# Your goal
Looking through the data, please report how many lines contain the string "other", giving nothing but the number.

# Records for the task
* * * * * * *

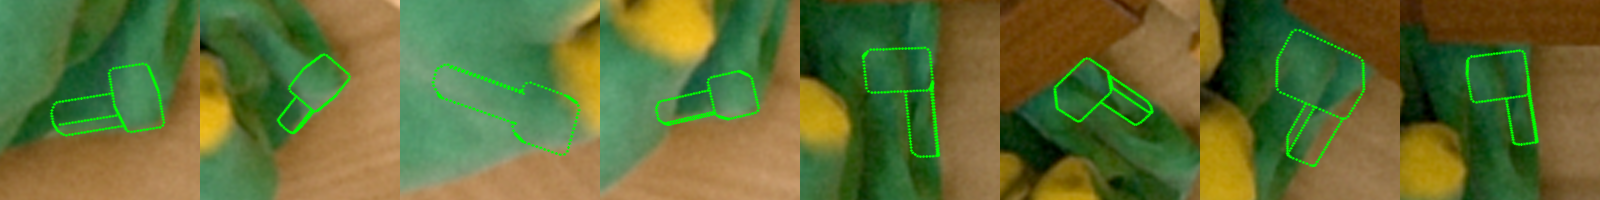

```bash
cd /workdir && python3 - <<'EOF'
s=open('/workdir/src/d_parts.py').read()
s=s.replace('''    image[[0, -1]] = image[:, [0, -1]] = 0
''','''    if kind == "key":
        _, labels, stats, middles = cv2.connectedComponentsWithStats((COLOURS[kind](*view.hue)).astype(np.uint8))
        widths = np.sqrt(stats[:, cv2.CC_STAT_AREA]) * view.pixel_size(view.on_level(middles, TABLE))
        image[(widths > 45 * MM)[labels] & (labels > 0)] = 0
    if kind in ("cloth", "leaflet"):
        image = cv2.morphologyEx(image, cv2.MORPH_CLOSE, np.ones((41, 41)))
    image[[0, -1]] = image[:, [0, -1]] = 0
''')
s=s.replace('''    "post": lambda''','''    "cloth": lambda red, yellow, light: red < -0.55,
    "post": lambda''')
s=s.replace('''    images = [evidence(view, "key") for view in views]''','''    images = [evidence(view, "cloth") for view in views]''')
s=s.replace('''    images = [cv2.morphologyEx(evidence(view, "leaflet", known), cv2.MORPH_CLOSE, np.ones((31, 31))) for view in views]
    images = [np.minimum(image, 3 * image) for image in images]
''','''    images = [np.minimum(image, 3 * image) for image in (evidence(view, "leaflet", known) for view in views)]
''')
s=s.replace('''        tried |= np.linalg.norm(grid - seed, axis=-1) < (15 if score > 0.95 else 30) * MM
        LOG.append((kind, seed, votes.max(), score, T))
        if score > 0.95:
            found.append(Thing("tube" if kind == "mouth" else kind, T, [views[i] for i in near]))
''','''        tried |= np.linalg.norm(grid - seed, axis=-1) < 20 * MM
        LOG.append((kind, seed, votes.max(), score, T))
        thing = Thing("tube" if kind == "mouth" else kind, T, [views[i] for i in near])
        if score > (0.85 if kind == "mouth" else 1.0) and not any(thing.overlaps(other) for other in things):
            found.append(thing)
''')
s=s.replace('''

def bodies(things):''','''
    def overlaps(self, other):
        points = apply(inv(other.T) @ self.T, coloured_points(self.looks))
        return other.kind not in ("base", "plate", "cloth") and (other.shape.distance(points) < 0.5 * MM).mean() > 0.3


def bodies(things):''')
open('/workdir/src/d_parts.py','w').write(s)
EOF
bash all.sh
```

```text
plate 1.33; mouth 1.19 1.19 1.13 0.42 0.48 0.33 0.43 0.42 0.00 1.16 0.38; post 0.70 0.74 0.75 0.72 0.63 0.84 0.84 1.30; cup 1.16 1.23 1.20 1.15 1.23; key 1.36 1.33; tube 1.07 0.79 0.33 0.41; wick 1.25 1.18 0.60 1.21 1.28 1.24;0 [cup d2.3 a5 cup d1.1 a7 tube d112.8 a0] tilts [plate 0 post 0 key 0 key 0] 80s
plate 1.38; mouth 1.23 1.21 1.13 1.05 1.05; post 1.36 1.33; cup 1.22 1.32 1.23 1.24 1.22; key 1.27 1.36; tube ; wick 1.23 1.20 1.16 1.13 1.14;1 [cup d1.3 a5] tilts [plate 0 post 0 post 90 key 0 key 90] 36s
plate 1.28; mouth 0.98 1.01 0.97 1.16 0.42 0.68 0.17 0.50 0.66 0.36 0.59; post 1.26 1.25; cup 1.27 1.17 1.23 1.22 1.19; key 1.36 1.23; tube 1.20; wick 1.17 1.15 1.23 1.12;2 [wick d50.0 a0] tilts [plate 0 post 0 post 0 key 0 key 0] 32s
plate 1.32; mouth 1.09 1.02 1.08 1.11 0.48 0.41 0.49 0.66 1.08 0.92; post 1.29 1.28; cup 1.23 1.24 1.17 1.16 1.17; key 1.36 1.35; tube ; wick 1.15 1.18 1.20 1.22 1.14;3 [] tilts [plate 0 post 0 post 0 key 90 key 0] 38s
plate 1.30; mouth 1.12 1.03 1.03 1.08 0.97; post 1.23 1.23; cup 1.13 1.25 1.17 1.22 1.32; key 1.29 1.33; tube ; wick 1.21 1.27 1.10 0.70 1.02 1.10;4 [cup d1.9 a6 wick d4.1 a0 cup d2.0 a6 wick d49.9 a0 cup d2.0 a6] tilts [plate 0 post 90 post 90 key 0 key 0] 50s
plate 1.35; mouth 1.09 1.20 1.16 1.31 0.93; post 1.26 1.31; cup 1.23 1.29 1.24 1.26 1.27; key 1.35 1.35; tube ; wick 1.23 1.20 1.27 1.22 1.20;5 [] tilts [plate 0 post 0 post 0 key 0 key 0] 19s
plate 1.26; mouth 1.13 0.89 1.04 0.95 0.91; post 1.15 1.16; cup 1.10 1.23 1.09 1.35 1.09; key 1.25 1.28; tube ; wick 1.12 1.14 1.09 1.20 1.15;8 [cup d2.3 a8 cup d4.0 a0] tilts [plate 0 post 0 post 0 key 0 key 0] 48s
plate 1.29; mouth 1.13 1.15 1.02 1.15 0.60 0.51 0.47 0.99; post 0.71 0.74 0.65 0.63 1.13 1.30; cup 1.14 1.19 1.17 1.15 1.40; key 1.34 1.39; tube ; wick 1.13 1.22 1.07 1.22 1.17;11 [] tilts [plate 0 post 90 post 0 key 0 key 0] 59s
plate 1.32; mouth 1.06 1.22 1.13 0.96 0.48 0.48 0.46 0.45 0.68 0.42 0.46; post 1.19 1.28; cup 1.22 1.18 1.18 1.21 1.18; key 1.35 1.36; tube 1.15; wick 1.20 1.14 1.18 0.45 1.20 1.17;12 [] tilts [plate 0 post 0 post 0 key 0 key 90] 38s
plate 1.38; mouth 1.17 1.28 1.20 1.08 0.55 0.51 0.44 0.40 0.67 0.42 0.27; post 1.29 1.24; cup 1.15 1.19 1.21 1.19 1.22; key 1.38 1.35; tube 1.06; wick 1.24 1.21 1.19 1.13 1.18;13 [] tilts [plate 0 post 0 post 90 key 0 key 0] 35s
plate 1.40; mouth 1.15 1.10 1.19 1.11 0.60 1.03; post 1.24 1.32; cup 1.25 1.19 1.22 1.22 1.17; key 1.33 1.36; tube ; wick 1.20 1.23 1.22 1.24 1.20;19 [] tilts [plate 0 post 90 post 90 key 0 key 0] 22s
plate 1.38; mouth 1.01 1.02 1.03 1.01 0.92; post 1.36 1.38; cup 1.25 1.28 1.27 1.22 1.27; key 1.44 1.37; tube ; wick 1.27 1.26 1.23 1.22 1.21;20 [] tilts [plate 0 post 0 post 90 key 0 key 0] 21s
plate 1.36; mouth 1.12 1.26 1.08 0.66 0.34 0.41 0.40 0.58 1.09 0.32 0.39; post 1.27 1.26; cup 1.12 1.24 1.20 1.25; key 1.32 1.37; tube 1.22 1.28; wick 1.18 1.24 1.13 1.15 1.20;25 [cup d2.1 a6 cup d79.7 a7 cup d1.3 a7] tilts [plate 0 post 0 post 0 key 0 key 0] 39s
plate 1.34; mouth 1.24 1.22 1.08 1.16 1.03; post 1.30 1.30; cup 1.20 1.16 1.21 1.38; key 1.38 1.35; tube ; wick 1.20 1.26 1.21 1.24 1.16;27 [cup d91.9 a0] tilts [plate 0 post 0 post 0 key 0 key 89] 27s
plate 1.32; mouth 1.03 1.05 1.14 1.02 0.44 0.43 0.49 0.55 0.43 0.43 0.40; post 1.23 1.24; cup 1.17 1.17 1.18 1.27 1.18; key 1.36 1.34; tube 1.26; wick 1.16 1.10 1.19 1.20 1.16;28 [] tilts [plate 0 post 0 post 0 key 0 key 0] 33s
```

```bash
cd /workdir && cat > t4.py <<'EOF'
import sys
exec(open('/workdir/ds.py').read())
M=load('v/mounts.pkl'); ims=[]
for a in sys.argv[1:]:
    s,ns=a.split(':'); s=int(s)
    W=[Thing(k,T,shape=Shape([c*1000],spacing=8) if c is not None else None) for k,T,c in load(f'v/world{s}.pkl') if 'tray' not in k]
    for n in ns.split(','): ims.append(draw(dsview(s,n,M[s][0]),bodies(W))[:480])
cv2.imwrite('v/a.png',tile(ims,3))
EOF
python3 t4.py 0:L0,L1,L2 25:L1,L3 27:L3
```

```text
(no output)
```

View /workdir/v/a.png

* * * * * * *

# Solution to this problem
4